4. Models

Here is a summary of the networks that were used across the different tasks.

4.1. Baseline

In biopy.models.Baseline.py are contained the models as described by [YBV+21]. The method presented in the cited paper involves a Variational AE with an additional MLP classifier used to discriminate between labels. So in this file there are different implementations for the MLP head with different versions; e.g. the Adversarial_Classifier class implements the MLP with a Gradient Reversal Layer; and there is also another version specific for the A549 dataset.

The class of the VAE to which the MLP head is attached to is FC_VAE, of which is present also the convolutional version for the image data in the CD4 dataset, NucleiImgVAE.

4.2. Expression Autoencoders

Files in biopy.models.ExprAutoEncoders.py includes the different custom models implemented to work with Expression data (mRNA, miRNA, meth…) in all the different datasets, and the base layer for all of them is the FC layer. We implemented 4 different kinds of AEs:

  • Plain AE

  • Variational AE

  • Adversarial AE

  • Supervised Adversarial AE

For each kind the Encoder and Decoder were treated as interchangeable modules. Infact, the Decoder is the same for all 4 kinds, the Decoder class; As regards the Encoders, instead, there is the Encoder which is made up of FC layers and is suited only for the plain AE. The VEncoder instead is used by the other kinds of AE and returns 2 tensors, representing mean and log variance of the encoded data points.
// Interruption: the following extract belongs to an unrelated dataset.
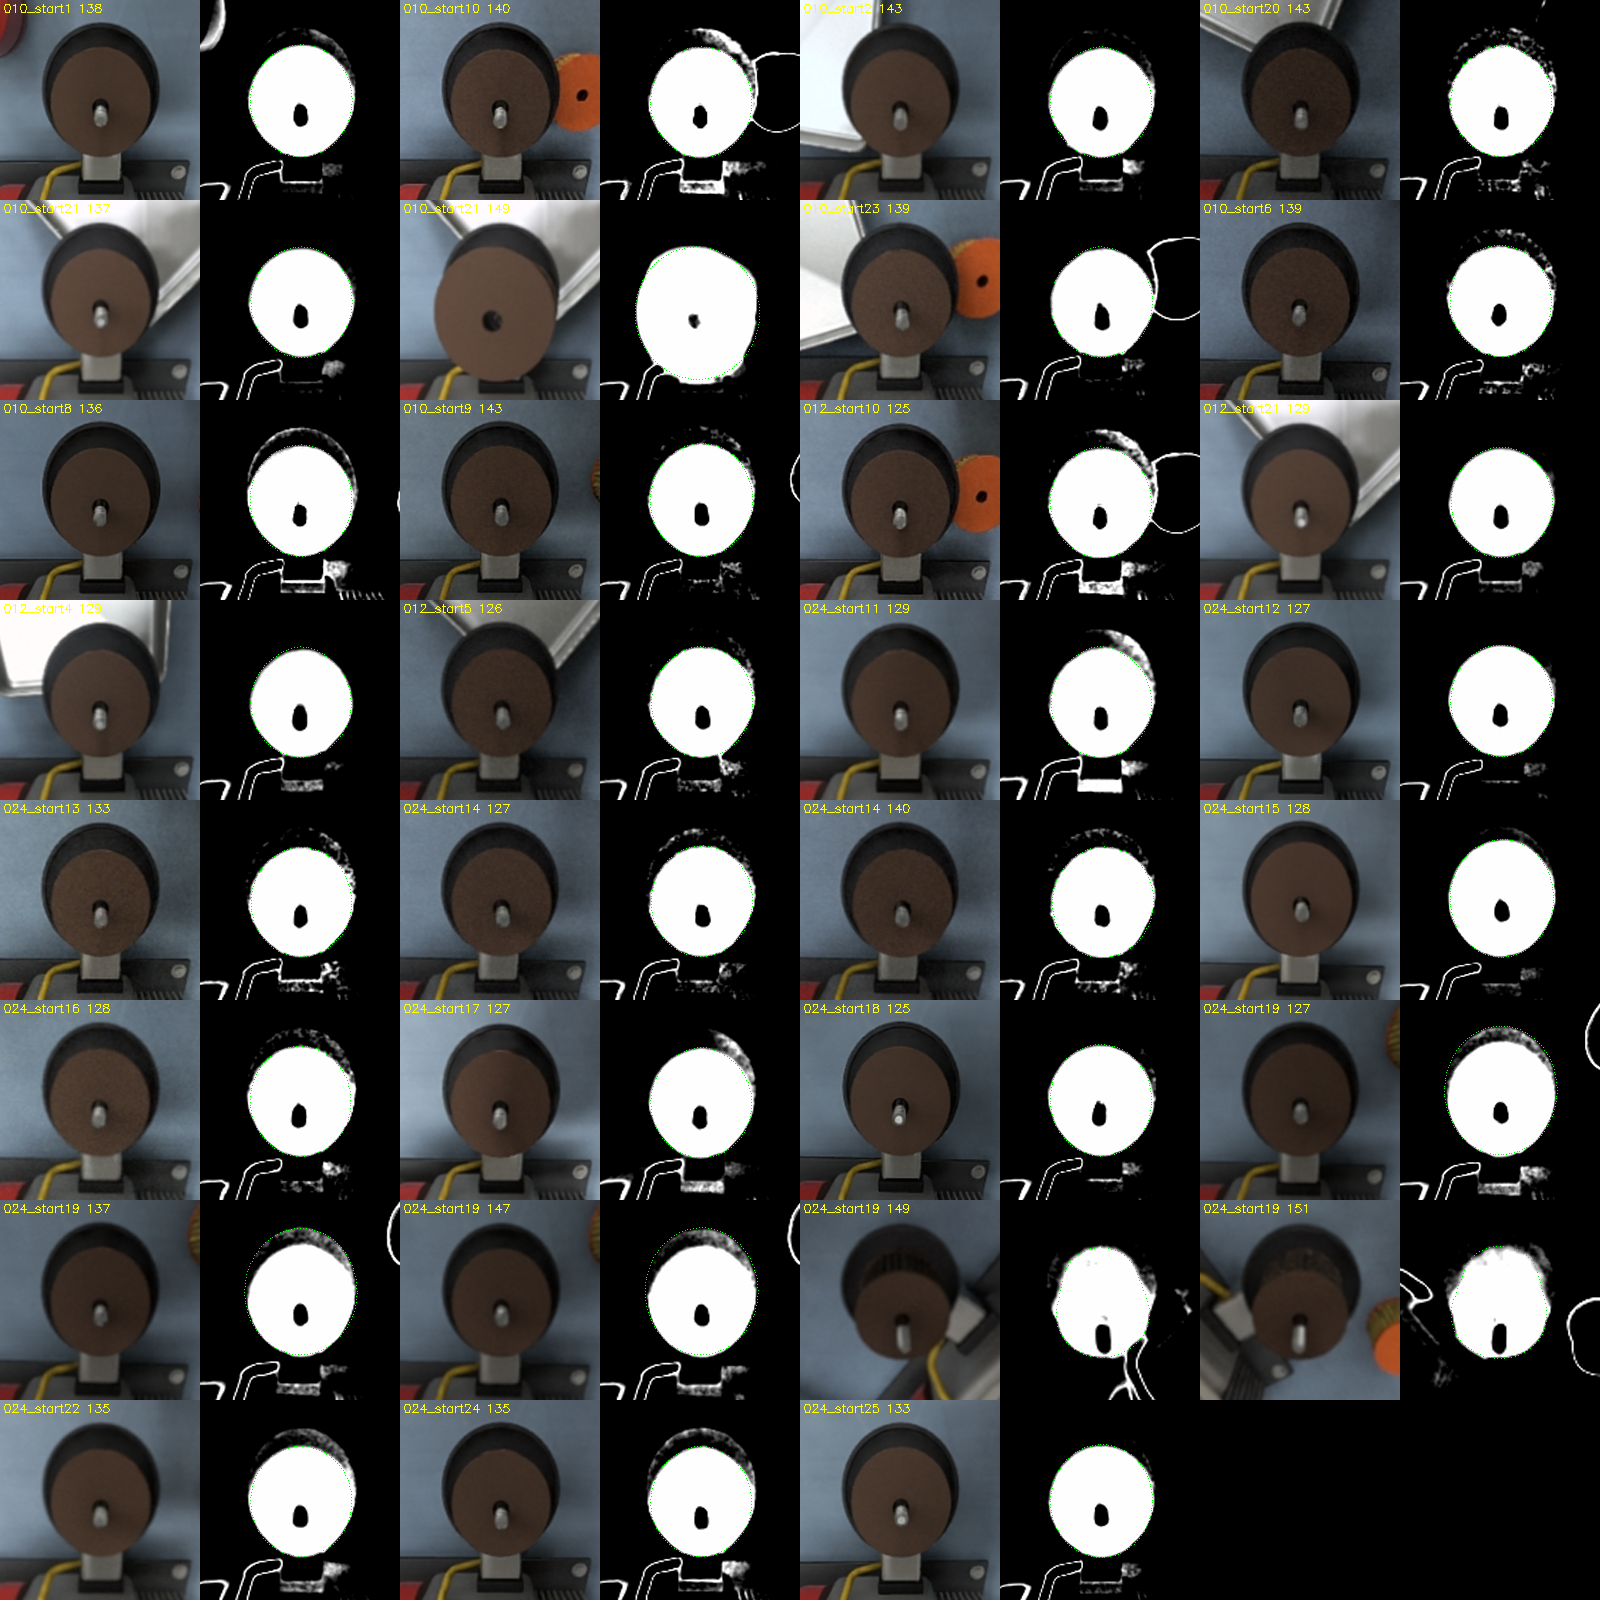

The AAE class implements the Adversarial AE, and it is made up of a VEncoder, Decoder , and a MLP head with a gradient reversal layer that acts as discriminator in order to be able to impose a distribution on the latent space.

The Supervised version of the AAE is implemented by SupervisedAAE; the way it works is it concatenates the one hot encoding of the labels to the latent space before forwarding it to the Discriminator; the purpose is to be able to impose a distribution conditioned on the label provided.

Both the AAE and SupervisedAAE class include inside of them the MLP to act as discriminator; however, to be able to use a single discriminator over multiple AEs (one for each omic), we also implemented a stand-alone discriminator to be instantiated just once and used to forward data from different AEs. This discriminator come in 2 versions, ClassDiscriminator and ClassDiscriminatorBig

4.3. Image Autoencoders

Files biopy.models.ImageAutoEncoders.py and biopy.models.ImageAAEresnet.py. Models dedicated to image processing; for CD4 dataset. The classes name convention is very similar to the one for Expression Autoencoders.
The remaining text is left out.